This week on Utah NOW, we're exploring the fate of the Snake Valley groundwater and the proposal to pipe it to Las Vegas. Recently, Utah and Nevada announced an agreement to share the remaining aquifer water. But in this arid desert landscape, some see it as a water grab, not a water share. Join us for a closer look at the future of water in the west.
Brilliant Show! McCool needs to speak out more!
Cool, Cool, Cool!
Posted by Cliff Lyon , Friday August 21st, 2009 @ 8:10 pm
just listened to your discussion on Snake aquafer. Very interesting and informative. The man gave good ideas clearly and sincerely.
Thanks for the program.
Posted by gay grant, Monday August 24th, 2009 @ 3:38 pm
I happened to tune into your show tonight on the current water debate over Las Vegas' pitch for Utah groundwater....I really appreciated the insights that Prof. McCool brought up, because I don't think there has been enough public awareness of what we are really signing up for.

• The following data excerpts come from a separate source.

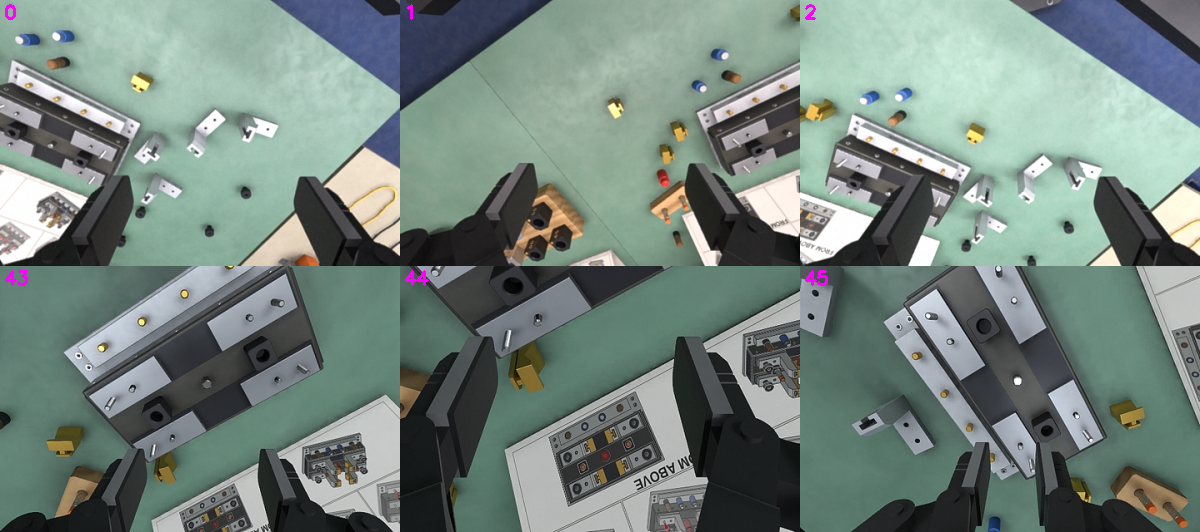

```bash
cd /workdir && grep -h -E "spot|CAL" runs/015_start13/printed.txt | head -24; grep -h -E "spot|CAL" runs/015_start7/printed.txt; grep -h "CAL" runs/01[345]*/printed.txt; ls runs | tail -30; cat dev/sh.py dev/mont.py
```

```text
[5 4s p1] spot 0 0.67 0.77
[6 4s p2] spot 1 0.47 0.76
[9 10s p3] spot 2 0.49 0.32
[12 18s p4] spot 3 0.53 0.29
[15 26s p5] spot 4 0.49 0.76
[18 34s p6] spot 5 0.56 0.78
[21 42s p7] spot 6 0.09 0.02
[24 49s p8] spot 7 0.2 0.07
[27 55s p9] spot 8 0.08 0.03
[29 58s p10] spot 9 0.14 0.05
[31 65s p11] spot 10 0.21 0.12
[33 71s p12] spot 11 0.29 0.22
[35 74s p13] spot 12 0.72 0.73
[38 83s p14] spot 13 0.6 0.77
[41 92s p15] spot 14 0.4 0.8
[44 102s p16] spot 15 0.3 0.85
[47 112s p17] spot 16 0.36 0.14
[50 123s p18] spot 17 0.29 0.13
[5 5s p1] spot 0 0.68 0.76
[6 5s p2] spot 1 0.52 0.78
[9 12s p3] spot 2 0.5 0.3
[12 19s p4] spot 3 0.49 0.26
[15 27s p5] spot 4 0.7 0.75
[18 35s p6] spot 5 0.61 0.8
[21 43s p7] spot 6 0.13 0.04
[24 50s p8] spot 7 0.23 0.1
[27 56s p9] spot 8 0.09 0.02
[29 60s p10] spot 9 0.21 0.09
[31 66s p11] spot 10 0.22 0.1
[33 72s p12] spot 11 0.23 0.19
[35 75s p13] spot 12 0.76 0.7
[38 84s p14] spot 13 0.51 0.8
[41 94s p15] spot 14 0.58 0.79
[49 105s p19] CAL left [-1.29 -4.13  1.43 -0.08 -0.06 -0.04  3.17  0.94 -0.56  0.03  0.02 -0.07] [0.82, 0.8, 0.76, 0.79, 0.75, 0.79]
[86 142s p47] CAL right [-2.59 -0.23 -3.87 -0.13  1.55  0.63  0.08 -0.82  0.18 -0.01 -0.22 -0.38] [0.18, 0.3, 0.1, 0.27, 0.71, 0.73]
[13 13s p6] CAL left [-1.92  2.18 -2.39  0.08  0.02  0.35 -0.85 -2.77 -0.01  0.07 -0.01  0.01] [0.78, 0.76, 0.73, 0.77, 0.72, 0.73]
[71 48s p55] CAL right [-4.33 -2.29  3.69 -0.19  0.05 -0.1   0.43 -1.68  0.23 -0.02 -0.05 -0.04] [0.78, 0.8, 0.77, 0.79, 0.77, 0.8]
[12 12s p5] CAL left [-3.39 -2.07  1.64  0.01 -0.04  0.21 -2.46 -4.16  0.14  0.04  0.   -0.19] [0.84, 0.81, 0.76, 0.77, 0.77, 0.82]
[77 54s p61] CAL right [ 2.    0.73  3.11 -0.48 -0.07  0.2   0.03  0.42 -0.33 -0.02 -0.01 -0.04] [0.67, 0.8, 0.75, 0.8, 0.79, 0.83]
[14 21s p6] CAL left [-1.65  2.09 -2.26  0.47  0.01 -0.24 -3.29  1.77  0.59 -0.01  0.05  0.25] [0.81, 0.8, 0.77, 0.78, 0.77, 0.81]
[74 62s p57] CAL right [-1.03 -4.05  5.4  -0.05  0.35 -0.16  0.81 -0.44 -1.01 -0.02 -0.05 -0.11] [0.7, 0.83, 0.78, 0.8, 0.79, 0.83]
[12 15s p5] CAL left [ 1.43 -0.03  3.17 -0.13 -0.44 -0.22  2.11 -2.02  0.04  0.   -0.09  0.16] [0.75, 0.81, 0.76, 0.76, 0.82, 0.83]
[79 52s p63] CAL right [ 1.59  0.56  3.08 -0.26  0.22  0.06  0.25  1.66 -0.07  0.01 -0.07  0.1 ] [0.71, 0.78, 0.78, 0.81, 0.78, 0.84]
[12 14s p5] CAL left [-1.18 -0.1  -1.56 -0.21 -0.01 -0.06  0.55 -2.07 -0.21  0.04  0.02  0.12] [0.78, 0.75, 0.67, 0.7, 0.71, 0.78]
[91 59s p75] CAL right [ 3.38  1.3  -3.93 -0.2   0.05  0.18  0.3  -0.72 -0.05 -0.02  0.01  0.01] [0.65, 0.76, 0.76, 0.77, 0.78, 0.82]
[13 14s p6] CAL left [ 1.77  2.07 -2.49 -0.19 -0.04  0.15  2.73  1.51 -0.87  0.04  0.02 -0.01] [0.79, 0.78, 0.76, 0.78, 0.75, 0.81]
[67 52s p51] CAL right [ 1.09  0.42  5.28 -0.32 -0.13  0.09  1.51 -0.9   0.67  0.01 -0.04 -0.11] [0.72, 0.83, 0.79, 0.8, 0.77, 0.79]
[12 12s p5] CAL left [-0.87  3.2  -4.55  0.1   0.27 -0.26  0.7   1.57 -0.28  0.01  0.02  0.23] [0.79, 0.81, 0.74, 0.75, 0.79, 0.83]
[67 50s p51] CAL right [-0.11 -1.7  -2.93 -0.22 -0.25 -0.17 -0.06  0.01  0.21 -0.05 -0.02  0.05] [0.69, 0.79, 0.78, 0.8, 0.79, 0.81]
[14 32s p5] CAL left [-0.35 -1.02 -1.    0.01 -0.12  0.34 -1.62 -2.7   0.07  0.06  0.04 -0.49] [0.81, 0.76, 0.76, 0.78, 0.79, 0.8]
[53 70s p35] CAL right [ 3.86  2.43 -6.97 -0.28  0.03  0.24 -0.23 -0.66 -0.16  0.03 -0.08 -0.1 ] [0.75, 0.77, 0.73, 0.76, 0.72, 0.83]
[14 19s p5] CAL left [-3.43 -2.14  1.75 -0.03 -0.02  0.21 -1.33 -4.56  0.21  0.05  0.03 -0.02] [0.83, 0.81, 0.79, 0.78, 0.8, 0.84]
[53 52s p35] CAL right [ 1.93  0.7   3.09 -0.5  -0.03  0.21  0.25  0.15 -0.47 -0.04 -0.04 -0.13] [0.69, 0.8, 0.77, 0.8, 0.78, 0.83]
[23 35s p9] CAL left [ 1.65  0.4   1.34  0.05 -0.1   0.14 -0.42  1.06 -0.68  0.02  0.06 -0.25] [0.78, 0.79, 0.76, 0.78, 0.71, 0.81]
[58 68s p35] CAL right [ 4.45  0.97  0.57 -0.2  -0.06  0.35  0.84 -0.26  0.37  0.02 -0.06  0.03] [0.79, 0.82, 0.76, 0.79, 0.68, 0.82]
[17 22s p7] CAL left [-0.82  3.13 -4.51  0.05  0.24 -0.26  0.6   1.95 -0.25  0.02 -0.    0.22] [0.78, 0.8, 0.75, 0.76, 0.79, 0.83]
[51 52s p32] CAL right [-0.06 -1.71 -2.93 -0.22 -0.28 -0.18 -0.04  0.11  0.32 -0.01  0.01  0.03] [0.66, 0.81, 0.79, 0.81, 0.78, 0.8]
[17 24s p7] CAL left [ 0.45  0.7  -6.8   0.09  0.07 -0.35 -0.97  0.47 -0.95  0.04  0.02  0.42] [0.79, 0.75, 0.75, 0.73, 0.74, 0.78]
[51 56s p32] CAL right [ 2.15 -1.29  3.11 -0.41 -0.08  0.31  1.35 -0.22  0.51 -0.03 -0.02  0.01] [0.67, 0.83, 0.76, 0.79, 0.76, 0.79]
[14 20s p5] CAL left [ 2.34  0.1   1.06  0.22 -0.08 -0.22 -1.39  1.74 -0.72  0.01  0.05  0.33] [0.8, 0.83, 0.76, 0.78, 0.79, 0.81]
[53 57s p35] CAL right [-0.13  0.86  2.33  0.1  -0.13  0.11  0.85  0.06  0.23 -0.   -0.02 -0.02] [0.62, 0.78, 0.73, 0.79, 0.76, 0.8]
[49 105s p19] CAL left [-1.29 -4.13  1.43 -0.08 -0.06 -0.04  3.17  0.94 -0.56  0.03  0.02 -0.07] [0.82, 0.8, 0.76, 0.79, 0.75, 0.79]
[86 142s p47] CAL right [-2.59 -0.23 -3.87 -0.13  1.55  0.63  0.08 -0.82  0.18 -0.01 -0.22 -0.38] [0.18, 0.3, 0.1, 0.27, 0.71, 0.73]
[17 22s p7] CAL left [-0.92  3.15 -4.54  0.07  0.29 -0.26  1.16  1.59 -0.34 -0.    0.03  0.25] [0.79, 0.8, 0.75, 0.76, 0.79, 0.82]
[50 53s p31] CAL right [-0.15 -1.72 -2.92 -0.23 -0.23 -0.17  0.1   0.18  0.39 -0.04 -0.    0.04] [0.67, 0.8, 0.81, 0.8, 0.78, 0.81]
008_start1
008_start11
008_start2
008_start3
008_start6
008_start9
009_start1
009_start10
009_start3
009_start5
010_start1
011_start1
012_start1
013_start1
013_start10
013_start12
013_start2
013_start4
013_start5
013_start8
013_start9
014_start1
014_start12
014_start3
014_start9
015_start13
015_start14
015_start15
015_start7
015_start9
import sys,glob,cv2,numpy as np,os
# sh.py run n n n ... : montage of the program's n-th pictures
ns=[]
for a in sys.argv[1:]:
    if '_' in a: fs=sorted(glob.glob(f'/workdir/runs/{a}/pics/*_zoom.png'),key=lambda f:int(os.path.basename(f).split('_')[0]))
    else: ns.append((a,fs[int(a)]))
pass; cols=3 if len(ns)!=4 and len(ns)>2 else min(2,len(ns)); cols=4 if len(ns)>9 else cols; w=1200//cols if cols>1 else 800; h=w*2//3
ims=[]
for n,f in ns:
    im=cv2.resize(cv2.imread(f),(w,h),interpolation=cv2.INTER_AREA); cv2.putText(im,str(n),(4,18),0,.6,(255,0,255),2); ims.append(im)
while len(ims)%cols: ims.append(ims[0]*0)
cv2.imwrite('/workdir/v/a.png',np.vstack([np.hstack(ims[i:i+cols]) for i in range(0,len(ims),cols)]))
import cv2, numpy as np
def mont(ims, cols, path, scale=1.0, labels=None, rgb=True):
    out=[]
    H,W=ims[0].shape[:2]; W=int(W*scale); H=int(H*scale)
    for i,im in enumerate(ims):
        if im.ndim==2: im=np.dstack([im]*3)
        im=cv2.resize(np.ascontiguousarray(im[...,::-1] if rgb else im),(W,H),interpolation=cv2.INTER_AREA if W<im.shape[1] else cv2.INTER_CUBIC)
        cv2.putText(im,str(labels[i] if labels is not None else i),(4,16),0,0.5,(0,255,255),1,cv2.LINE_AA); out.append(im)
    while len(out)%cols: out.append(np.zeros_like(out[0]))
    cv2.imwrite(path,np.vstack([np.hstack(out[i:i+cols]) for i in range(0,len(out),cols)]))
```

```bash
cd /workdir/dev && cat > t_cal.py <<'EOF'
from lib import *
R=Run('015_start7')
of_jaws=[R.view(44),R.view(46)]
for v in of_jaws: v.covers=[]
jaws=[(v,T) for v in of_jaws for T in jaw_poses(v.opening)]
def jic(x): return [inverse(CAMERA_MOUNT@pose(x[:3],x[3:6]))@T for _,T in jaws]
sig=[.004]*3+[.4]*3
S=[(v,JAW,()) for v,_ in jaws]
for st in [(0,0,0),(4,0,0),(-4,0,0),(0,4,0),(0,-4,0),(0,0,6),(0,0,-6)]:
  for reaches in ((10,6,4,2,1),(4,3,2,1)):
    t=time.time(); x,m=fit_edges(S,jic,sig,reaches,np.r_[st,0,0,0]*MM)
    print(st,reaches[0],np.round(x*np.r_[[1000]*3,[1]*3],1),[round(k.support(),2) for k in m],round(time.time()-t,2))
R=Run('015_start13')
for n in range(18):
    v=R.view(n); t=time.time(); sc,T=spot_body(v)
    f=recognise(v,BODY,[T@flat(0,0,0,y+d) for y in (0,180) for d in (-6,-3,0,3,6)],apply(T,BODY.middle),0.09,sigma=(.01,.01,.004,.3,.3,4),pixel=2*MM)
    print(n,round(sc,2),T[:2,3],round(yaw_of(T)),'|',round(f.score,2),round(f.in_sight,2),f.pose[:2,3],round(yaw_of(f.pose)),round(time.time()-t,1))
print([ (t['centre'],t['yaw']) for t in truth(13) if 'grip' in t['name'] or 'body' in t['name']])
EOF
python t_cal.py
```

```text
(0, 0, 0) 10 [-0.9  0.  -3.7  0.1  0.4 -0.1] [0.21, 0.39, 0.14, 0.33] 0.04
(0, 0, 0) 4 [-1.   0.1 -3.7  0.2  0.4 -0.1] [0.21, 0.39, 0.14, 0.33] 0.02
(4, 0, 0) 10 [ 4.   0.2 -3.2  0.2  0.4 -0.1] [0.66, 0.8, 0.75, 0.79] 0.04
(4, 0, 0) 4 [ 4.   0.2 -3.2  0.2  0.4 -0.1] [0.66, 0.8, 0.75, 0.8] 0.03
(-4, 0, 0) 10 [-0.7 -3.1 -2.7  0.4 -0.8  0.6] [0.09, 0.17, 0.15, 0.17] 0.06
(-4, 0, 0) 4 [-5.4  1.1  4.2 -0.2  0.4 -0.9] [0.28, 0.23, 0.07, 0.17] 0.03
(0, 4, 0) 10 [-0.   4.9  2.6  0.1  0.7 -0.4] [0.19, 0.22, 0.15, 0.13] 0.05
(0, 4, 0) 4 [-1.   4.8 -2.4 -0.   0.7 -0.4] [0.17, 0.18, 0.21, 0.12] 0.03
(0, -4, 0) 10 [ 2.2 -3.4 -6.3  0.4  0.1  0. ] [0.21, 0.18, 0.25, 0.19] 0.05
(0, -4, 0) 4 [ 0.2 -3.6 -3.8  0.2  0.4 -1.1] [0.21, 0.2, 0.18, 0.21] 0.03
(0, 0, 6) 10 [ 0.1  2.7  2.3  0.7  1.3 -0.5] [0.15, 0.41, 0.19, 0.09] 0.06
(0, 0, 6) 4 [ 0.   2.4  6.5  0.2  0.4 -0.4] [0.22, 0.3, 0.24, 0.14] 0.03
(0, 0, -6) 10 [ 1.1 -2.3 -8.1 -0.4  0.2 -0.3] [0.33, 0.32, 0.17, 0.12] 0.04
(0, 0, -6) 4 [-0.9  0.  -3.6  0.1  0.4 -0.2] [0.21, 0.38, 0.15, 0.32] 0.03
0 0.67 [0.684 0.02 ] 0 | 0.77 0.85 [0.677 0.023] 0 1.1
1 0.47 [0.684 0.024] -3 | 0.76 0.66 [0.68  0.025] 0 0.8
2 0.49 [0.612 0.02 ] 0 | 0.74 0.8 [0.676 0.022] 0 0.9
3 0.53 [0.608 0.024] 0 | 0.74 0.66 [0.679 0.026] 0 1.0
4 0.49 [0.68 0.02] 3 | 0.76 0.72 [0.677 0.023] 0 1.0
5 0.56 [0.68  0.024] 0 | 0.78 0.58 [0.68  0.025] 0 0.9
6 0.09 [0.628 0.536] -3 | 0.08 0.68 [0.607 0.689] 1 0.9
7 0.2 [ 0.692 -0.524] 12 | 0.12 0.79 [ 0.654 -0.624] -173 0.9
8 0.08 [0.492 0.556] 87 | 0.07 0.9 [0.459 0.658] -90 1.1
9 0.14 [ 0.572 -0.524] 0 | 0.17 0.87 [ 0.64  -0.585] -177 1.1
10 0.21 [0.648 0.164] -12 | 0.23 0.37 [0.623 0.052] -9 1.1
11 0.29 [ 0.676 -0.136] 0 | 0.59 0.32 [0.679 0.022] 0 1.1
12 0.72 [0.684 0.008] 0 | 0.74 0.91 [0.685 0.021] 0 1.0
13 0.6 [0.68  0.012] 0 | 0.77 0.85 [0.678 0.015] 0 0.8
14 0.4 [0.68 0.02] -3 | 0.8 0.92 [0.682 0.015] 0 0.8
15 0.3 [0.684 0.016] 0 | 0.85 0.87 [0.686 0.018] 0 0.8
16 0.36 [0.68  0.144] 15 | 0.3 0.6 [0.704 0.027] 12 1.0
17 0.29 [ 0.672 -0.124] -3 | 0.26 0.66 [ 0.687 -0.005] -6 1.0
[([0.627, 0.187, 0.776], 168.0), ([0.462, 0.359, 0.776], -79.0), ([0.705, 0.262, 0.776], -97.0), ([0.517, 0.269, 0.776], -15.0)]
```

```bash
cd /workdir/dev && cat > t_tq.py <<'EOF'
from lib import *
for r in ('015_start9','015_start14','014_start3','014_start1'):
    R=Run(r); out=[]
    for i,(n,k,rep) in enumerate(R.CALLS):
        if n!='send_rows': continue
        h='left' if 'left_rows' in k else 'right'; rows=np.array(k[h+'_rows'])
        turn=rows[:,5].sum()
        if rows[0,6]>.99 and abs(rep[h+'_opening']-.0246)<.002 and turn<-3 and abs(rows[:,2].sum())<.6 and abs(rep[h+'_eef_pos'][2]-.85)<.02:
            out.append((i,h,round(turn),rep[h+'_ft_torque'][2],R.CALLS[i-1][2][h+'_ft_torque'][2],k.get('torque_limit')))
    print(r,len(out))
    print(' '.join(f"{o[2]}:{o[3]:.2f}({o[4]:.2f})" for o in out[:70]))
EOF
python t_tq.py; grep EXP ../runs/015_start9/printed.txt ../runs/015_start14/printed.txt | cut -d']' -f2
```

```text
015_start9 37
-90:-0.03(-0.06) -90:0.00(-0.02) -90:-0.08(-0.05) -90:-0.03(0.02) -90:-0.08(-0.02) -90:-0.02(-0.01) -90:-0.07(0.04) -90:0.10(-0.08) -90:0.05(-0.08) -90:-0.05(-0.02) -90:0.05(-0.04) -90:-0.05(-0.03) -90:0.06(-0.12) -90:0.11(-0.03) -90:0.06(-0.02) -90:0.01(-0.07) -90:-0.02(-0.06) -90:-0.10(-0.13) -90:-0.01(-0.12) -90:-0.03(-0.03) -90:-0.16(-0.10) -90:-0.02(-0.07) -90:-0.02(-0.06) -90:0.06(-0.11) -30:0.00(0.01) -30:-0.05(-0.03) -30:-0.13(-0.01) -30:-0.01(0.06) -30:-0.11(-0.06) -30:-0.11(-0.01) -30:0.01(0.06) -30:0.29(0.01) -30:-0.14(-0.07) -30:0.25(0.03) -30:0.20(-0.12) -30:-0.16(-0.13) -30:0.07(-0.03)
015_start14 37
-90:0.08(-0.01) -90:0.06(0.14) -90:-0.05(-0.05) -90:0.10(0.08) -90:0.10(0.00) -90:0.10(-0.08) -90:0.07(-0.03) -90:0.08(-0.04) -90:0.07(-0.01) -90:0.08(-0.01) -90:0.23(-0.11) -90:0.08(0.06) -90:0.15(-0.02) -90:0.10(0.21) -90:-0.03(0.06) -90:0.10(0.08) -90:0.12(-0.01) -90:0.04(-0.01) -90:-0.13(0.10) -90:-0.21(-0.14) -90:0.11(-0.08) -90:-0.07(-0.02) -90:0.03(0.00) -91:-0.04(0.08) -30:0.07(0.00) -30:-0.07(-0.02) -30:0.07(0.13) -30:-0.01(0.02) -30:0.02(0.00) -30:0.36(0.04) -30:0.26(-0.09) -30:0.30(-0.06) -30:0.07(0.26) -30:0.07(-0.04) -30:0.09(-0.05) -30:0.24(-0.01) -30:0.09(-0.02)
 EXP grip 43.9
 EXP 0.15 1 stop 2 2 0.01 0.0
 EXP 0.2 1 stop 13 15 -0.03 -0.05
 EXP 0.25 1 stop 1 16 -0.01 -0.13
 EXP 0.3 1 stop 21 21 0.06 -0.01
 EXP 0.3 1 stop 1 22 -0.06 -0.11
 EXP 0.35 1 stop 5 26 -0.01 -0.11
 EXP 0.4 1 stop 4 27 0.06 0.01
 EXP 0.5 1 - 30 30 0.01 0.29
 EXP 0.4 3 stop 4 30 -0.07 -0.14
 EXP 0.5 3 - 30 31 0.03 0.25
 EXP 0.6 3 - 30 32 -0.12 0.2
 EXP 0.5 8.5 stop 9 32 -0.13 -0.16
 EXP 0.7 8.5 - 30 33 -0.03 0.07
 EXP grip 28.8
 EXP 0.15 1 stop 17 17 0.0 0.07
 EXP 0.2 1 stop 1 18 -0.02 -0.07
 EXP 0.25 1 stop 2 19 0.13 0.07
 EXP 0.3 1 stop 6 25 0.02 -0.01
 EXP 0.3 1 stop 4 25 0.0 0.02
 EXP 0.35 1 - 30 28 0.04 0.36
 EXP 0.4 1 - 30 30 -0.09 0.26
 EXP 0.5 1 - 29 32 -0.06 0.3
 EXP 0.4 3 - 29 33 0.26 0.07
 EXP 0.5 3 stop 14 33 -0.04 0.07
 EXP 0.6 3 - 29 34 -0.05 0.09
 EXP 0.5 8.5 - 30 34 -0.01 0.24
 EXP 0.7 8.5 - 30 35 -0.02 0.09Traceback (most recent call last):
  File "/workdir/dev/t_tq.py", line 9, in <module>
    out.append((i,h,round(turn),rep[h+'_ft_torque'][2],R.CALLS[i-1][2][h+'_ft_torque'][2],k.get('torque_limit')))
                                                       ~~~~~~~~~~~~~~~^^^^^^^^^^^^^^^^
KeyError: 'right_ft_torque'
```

The reality is, this situation has already occured in the West in relatively recent times: One only has to look at the history of the Owens Valley and Los Angeles coming up to the valley and obtaining virtually ALL ground and watershed water from the Eastern Sierra in the late 1900s. What was once a beautiful and productive valley for farming, ranching and recreation has virtually deteriorated into high desert again. The Owens Lake became a dessicated lake bed, which produced MASSIVE dust storms ravaging the Eastern Sierra. The CIty of LA is now spending millions to try -and the operative word is TRY - to protect the sensitive species and habitats involved.
The small communities of the Owens Valley are virtually locked in by Dept. of Water & Power lands, preventing ANY natural growth. Throughout the valley, one can see old fruit orchards, fields and homesteads that have returned to dust and sage and scrub.
THe CIty of LA obtained nearly all the water rights in a historic fight, and by hook or by crook accomplished all of this before anyone could foresee what could happen...and the worst did. THe reality is that now all their reclamation efforts are miniscule at best, and no one in LA is EVER going to "turn off the tap." Prof. McCool hit that nail right on the head.
The BEST thing anyone can do at this point is to really DO this story and say, "Hey - this already happened in the West....and here's how it turned out." Maybe a real-case scenario would get people's attention?
I have been trying for the past couple of years to get someone's attention on this -I'm only familiar with the story because my family lives in the Owens Valley (my parents live in Bishop) and we KNOW the history of the place - from the perspective of the ranchers and farmers and historians there. You'll never hear the story coming from Los Angeles...just as someday, if this "agreement" passes, it will be difficult to find someone who can tell you WHY we let this happen!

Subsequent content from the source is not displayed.